NEW YORK—Focusing on the small things presents big challenges for the emerging field of nanotechnology.
While applications for the technology are wide open and venture capital dollars are readily available—many of the companies assembled at the NanoBusiness Conference 2005, a trade show held here wherein nanotechnologists are rubbing elbows with each other and Wall Street types—the challenges are great for the industry, which is still in its infancy.
Nanotechnology, which is broadly defined as working with materials on a sub-100 nanometer scale, is expected to yield advances in semiconductors—where new materials and manufacturing techniques are expected by many to augment and eventually replace todays silicon-based manufacturing technologies, which face scientific and economic roadblocks—and medicine in the next three to five years, speakers on the confabs opening day said.
But many of the industrys challenges are familiar to anyone who has followed the story of Silicon Valley.
Start-up companies form around an idea, secure funding and at times struggle to put out a product.
Many fail, while some of the more successful ones get bought out. Only a few grow into relative giants in their field.
Barry Weinbaum, CEO of NanoOpto Corp., a 35-employee optical networking company based in Somerset, N.J., said his company had to reinvent itself following the telecom markets bust of 2001.
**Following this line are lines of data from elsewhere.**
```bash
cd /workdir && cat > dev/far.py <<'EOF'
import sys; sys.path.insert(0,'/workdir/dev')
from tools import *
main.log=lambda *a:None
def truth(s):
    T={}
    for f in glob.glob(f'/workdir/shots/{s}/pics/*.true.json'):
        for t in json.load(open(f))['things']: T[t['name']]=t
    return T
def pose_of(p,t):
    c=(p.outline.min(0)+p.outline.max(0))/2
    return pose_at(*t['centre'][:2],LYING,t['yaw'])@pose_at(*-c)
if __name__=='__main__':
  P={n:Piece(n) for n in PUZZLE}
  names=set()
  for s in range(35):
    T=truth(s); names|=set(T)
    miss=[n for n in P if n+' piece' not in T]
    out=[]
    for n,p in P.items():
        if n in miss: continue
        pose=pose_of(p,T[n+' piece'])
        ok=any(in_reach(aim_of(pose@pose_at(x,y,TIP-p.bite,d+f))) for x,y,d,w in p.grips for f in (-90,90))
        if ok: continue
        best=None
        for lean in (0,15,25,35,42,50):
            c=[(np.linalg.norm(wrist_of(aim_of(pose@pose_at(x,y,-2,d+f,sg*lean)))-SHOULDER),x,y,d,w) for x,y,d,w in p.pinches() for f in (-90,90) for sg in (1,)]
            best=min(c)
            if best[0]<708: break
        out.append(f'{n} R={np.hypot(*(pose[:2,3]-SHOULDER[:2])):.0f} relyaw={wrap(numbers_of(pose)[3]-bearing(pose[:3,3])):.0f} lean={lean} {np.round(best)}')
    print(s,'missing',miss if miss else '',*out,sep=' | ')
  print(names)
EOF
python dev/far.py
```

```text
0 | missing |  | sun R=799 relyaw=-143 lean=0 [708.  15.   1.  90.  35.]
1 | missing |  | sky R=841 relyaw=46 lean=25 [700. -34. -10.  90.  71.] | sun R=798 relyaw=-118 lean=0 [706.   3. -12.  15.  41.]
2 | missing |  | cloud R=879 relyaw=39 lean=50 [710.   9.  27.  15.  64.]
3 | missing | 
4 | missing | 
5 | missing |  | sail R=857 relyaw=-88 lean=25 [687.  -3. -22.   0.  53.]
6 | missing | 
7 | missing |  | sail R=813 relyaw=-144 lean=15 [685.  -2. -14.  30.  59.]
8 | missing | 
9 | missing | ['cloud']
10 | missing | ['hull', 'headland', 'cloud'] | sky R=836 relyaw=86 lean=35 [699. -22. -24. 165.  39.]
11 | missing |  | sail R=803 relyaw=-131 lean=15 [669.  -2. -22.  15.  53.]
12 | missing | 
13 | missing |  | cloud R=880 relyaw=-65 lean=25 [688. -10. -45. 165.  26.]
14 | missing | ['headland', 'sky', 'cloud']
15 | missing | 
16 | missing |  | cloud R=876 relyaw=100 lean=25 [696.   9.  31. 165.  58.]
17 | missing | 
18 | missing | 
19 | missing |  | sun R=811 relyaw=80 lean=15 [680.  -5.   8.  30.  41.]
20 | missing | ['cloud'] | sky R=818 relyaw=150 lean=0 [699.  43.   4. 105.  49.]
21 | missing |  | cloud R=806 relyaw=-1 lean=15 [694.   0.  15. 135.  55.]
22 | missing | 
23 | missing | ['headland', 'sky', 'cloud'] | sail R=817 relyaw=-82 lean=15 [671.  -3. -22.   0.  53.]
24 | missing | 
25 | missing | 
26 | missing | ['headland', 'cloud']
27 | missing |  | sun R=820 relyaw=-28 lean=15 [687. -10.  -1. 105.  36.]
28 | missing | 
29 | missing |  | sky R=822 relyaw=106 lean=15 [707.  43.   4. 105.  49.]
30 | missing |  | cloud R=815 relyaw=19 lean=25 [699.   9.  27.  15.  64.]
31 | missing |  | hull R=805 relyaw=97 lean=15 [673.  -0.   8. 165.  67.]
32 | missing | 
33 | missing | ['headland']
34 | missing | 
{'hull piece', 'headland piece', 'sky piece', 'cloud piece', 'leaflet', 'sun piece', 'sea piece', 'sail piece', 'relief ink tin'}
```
As its customers were going out of business or changing their plans, the company had to work to spread its technology across several new markets.
It now sells optical components for digital cameras, computer optical drives and projection displays, in addition to optical communications.
Weinbaum declined to discuss how much revenue his company takes in, however.
Aside from semiconductors, where nanotechnology is expected to provide a direct benefit to businesses by extending advances in chips and storage, health care is another potentially large market.
It can be used in the energy sector to enhance products such as batteries or solar panels, the speakers said.
One nanotechnology company, Finetex Technology Inc., is working on nanocoatings and nanofibers that can be used to make better air filters as well as more durable clothing.
Down the road, the company sees itself moving into health care products, and eventually semiconductors.
The fledgling space has several supporters in the United States, ranging from deep-pocketed venture capitalists such as Draper Fisher Jurvetson, of Menlo Park, Calif., to companies such as Hewlett-Packard Co.
The industry can even count a couple of U.S. senators, including Oregons Sen. Ron Wyden, among its supporters.
Wyden, the senior senator from Oregon, kicked off the Nanobusiness 2005 conference, here, with a keynote address charge to attendees, who include nanotechnology company executives, researchers and others, not to allow the United States to fall behind in the emerging field.
Wyden, a co-sponsor of the 21st Century Nanotechnology Research and Development Act, a bill that aims to provide $3.7 billion funding for Nanotechnology Research and Development in the United States, warned that it will take considerable effort to keep the industry rolling forward in the U.S. over the next few years.
Wyden is working to keep nanotechnology in front of Washingtons agenda, he said, and to protect it from measures he believes could harm it, such as export controls. But he asked a few things from business and political leaders, both on state and federal levels, to help keep things moving.
Among the three things he sees as essential for U.S. nanotechnology leadership are free and open markets, the expanding education to encourage larger numbers of engineers and scientists to participate in the field, as well as a general willingness to get out ahead—the least of his worries about those in attendance.
Wyden said that continuing to offer the field free and open markets are paramount. The Senator on Monday sent a letter to Carlos Gutierrez, secretary of commerce, urging him to resist putting export controls on nanotechnology.
“I dont think anything would chill investment in American nanotechnology faster than putting in place export control,” Wyden said. Its a “prescription for our country to lose jobs.”
But despite nanotechnologys potential to create new products, there may not be enough home-grown enough engineers and scientists to work in the field in the United States.
Thus Wyden said hes been working with Margaret Spellings, the U.S. secretary of education, in an effort to use of the so-called Title IX law, which states that no person in the United States shall be excluded from participation in any educational program on the basis of sex, to promote greater opportunities for women in science and engineering.
“We are urging federal government to use it as a new lever for women to become engineers and scientists and do the type of work to help companies like yours,” he said.
“Right now were writing off a substantial portion of population. The question is, are we serious about getting them trained and ready and prepped for global markets?”
There are other ways for nanotechnology to be hamstrung, should it gain a bad reputation.
Thus the Nanotechnology Act includes a provision for the creating of an American Nanotechnology Preparedness Center, which will communicate to the public different uses for the technology and get in front of ethical questions that are sure to develop, Wyden said.
“People are just getting familiar with this sector. If the first thing they learn about is…from picking up a novel and hearing people mutating into green goo and the like, thats not going to be very encouraging for development you all want,” he said.